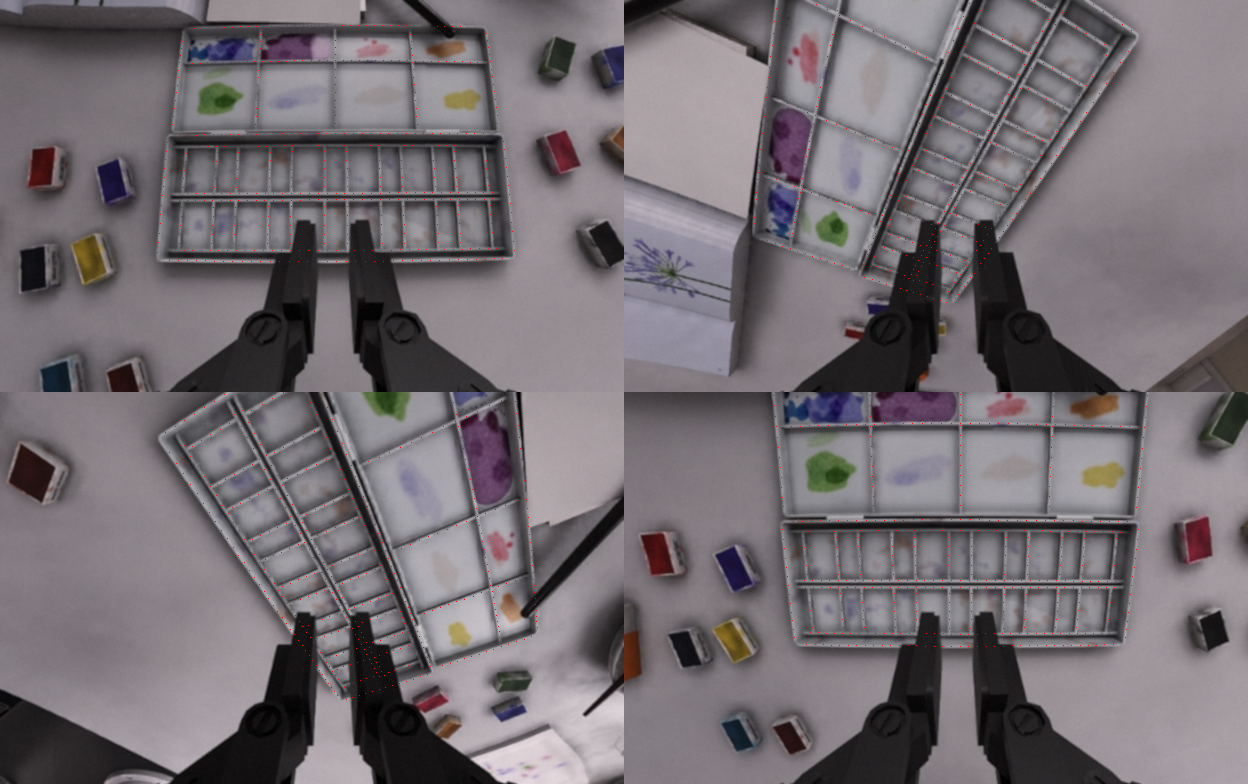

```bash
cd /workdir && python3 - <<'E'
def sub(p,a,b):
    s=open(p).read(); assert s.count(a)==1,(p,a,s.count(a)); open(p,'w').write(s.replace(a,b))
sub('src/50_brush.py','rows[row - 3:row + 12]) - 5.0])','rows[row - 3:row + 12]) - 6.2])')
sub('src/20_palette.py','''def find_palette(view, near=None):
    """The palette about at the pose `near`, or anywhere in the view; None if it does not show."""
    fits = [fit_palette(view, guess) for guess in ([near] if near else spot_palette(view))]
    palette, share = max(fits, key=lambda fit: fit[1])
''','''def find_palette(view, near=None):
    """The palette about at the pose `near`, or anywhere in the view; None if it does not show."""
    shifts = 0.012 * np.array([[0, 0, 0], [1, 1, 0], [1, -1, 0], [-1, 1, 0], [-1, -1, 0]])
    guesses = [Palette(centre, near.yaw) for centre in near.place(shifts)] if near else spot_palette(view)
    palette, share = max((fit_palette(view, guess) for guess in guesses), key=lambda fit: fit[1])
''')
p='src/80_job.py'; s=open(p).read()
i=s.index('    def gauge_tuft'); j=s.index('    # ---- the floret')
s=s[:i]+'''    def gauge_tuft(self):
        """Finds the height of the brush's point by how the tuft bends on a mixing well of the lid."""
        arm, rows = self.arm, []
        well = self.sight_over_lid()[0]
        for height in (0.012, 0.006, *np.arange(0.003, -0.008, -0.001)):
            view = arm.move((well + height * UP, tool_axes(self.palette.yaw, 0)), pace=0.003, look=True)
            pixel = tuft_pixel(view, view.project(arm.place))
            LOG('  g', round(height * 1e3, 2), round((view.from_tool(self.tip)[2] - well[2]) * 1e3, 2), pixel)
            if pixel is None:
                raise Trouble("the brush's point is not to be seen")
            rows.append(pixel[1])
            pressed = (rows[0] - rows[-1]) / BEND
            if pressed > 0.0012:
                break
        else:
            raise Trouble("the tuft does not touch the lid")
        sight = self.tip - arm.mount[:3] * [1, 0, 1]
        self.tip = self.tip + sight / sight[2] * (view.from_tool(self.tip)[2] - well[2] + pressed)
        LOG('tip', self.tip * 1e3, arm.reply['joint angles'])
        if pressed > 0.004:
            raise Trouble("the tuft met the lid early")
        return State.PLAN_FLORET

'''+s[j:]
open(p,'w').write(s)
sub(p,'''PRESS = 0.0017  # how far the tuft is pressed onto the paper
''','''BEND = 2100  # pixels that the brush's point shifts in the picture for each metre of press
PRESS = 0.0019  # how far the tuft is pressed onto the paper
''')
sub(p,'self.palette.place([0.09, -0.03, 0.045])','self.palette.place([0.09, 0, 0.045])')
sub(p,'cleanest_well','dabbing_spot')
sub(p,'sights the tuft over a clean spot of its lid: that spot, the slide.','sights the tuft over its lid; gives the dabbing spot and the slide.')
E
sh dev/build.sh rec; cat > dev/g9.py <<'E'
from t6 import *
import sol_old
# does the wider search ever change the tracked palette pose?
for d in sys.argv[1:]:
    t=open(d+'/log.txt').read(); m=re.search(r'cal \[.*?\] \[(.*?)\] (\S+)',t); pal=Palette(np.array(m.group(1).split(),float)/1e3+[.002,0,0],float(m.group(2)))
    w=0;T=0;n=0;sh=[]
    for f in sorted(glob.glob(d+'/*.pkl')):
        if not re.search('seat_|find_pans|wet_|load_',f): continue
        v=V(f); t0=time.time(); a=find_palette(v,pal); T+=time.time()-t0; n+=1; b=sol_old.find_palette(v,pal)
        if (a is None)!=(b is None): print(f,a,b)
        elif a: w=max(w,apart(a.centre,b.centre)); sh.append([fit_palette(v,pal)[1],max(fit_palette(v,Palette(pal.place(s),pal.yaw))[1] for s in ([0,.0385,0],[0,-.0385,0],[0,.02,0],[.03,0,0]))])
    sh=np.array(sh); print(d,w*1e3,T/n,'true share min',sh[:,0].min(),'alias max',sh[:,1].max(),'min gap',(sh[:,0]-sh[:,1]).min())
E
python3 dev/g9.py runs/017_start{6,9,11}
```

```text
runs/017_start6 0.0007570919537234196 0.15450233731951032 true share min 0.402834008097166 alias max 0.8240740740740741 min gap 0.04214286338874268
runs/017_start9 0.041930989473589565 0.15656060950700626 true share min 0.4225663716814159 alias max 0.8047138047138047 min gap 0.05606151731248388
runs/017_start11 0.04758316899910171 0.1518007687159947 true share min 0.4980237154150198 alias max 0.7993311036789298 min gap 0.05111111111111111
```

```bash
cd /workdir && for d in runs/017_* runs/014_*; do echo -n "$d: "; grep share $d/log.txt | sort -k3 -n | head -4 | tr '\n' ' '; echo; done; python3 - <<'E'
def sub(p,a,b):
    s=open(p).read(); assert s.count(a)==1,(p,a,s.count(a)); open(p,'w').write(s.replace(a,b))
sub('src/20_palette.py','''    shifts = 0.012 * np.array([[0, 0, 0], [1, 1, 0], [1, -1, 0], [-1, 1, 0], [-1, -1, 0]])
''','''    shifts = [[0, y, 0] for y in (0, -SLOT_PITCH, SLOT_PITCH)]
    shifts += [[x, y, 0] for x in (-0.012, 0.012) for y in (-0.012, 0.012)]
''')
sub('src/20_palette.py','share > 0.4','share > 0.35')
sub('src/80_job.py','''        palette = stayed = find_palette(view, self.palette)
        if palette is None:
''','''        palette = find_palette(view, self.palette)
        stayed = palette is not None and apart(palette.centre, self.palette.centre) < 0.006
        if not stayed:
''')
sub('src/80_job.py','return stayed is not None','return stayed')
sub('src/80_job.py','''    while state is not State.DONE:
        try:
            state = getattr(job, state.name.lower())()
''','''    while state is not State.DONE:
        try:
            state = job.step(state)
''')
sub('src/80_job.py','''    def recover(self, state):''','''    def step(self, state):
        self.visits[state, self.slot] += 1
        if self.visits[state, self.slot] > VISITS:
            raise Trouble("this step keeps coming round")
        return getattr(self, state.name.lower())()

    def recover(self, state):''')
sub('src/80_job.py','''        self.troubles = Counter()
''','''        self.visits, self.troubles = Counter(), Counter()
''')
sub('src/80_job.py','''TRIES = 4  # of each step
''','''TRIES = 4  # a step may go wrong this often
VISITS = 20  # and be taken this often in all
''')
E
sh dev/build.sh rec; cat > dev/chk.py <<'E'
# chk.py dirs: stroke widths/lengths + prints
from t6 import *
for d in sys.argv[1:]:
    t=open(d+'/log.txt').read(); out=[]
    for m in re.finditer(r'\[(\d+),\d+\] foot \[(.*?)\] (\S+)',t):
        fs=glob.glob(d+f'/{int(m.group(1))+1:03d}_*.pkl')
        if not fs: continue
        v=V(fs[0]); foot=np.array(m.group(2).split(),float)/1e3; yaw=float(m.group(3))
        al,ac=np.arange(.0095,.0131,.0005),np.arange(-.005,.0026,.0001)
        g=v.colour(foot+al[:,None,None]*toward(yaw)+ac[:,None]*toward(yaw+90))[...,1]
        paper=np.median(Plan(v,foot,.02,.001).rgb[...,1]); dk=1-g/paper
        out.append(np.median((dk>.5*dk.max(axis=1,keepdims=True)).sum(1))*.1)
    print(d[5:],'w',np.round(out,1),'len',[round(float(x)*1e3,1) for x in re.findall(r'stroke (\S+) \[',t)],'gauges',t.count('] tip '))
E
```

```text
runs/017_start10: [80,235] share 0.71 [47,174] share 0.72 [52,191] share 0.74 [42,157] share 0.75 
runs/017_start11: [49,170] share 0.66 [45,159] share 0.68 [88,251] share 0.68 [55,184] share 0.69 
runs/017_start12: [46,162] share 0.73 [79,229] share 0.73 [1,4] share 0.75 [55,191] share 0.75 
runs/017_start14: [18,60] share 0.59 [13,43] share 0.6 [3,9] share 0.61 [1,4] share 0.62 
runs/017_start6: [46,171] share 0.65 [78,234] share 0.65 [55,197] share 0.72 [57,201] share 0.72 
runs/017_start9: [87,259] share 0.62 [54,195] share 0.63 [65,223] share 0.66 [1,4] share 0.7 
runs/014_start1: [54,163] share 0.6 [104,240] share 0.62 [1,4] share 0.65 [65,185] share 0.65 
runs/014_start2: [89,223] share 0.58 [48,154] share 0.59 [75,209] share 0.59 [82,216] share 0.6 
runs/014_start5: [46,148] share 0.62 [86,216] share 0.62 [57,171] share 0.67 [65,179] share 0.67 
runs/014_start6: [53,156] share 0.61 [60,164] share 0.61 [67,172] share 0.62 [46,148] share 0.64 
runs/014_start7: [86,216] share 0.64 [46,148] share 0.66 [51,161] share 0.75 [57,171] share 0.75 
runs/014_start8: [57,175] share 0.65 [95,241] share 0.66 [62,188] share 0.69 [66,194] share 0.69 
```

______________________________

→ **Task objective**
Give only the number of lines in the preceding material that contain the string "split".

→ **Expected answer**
2